Signe frowned, as if she were trying to picture a creature like that but failing. Corwin didn’t blame her. Such coloring didn’t exist in nature. Only the gods could make it so.
She started to ask another question but broke off, her head cocked to the side as if she was listening to something. A moment later, the rest of them heard it too—the sound of a commotion outside.
“What is that?” Gordon demanded, searching the room for someone to provide an answer, but his employees were already heading for the door. Corwin, Dal, and Signe followed.
Outside, the town square had become an ocean of bodies, the source of the disturbance impossible to see. Not to be delayed, Signe climbed onto the porch railing in front of the Boarbelly, grabbed hold of the roof’s edge, then hauled herself up onto the low-sloping shingles with remarkable ease, unhindered in the breeches she always wore.
Dal and Corwin quickly followed suit. Once up, Corwin spotted the trouble—a group of magists, including a white robe, a blue, and two golds, were gathered out front of a flower shop across the way. A skinny boy stood in the center of them. Gangly limbed and with ears still too large for his face, he looked ten or eleven at most. An Inquisition collar encircled his throat, marking him a known wilder. So young, Corwin thought, a sick feeling rising in his stomach. The glowing stones set into it served a single purpose—to keep a wilder from using their magic.
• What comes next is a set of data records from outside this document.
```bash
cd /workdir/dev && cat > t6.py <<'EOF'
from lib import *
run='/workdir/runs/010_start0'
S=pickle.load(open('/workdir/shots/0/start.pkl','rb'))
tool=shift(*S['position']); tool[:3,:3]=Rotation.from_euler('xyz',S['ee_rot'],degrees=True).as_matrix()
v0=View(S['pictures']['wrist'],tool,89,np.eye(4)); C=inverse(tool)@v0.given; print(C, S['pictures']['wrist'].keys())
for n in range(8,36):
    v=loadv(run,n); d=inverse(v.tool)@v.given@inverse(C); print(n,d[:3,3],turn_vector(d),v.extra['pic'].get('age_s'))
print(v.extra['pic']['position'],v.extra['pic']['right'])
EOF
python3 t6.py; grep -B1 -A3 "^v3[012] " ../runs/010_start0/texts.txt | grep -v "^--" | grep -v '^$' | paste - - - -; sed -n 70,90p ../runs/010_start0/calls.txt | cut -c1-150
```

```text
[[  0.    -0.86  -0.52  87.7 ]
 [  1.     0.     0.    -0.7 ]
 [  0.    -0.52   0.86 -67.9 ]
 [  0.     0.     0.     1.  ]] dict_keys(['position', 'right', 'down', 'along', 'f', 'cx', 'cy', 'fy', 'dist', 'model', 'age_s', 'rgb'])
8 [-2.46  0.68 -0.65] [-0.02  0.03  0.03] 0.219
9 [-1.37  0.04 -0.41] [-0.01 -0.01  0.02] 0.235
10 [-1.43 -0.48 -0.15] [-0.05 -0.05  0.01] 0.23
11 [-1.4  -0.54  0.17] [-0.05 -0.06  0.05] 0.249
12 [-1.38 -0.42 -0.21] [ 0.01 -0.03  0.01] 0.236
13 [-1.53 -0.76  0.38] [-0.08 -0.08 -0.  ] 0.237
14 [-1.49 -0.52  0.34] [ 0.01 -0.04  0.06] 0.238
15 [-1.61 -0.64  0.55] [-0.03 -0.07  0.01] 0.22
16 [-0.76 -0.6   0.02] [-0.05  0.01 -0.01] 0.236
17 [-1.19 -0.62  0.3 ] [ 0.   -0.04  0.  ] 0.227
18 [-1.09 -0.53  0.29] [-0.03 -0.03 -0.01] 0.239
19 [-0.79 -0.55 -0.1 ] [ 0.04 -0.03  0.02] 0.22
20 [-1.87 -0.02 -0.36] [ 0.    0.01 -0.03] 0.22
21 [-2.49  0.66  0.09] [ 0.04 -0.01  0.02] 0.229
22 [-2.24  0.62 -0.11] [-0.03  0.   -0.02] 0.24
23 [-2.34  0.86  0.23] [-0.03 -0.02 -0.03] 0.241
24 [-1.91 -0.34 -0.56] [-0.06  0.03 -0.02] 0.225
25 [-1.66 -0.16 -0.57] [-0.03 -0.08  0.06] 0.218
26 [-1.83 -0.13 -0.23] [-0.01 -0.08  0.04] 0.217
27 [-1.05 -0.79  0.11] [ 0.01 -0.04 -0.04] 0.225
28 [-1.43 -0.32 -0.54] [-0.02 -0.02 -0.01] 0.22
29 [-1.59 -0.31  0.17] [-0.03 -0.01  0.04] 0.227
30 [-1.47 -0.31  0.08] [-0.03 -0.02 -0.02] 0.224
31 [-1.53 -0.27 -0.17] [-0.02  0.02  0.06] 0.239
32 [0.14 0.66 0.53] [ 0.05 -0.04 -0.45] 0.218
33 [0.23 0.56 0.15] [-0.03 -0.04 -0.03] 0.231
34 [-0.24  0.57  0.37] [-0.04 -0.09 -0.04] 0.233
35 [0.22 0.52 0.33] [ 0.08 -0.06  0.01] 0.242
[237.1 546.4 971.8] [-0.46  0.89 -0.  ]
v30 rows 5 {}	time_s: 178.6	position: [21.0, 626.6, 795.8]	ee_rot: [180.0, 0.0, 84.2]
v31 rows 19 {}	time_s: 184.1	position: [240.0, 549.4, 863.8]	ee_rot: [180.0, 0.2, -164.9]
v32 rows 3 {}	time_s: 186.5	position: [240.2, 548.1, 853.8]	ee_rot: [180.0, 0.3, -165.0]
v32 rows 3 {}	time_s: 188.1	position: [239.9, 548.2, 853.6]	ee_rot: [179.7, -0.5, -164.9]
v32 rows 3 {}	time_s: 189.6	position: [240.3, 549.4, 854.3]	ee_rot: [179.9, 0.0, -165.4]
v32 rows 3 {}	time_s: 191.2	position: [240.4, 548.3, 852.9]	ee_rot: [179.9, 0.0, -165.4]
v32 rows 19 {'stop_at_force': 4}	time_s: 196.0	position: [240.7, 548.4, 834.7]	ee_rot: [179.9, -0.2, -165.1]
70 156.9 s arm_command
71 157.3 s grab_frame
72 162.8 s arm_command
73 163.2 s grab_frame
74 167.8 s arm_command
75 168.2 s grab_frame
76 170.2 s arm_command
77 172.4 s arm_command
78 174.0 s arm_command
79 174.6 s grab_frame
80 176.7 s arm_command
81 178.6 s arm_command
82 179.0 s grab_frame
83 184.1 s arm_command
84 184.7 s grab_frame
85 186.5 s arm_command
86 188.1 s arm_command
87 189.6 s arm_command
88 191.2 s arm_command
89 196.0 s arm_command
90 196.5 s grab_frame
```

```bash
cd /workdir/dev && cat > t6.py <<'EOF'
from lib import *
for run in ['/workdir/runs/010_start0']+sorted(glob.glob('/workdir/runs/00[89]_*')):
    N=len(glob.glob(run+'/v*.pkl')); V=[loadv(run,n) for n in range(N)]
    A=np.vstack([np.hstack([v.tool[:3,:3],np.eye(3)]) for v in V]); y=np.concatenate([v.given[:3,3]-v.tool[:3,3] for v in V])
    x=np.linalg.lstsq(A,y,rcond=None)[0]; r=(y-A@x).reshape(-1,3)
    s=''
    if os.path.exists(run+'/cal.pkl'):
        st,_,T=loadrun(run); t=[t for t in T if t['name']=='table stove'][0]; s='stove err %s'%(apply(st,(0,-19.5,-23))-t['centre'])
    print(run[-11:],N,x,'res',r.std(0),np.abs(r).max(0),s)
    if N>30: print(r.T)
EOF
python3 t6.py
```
It wasn’t the boy causing the stir though, but his mother. She was screaming at the magists, begging them to release her son. Corwin couldn’t make out her exact words over the noise of the crowd, but there was no mistaking her desperation. Her arms and hands shook, and tears glistened on her cheeks.
Signe made a strangled noise. “Why are they arresting that little boy?”
“He must be a wilder,” Dal said, sounding dubious.
Corwin bit his lip, distraught by the woman’s cries. He’d heard of the Inquisition taking children, but this was the first time he’d borne witness to it; the golds did not generally hunt among the nobility. He wanted to step in, to question why they were taking the boy. He seemed harmless, and far too young to be put to death. But there was nothing he could do. High prince or not, he had no authority over the League. That was the price of the League’s service to the kingdom—they did not interfere or make policy, but they were not under the crown’s command either.
The magists began to haul the boy away. For a second, Corwin thought the woman would collapse. Andrean guardsmen in orange and black had stepped in to hold her back, but instead they seemed to be holding her up. Then without warning, she wrenched free of them and raised her hand at the nearest one, a look of rage transforming her features. Corwin’s breath caught in his throat as he watched the guardsman stiffen as if some force held him in its grip. A red haze appeared around his body. No, it was coming out of his body. Blood. The woman was a wilder, too—a hydrist, with command over water.
The skin on the guard’s face began to draw in on itself, like an apple left to dry in the sun. Then his whole body began to do the same until there was nothing left of him but skin dried to leather and the bones beneath nothing but dust. It was over in the space of a breath, stunning in speed and destruction. Utterly terrifying.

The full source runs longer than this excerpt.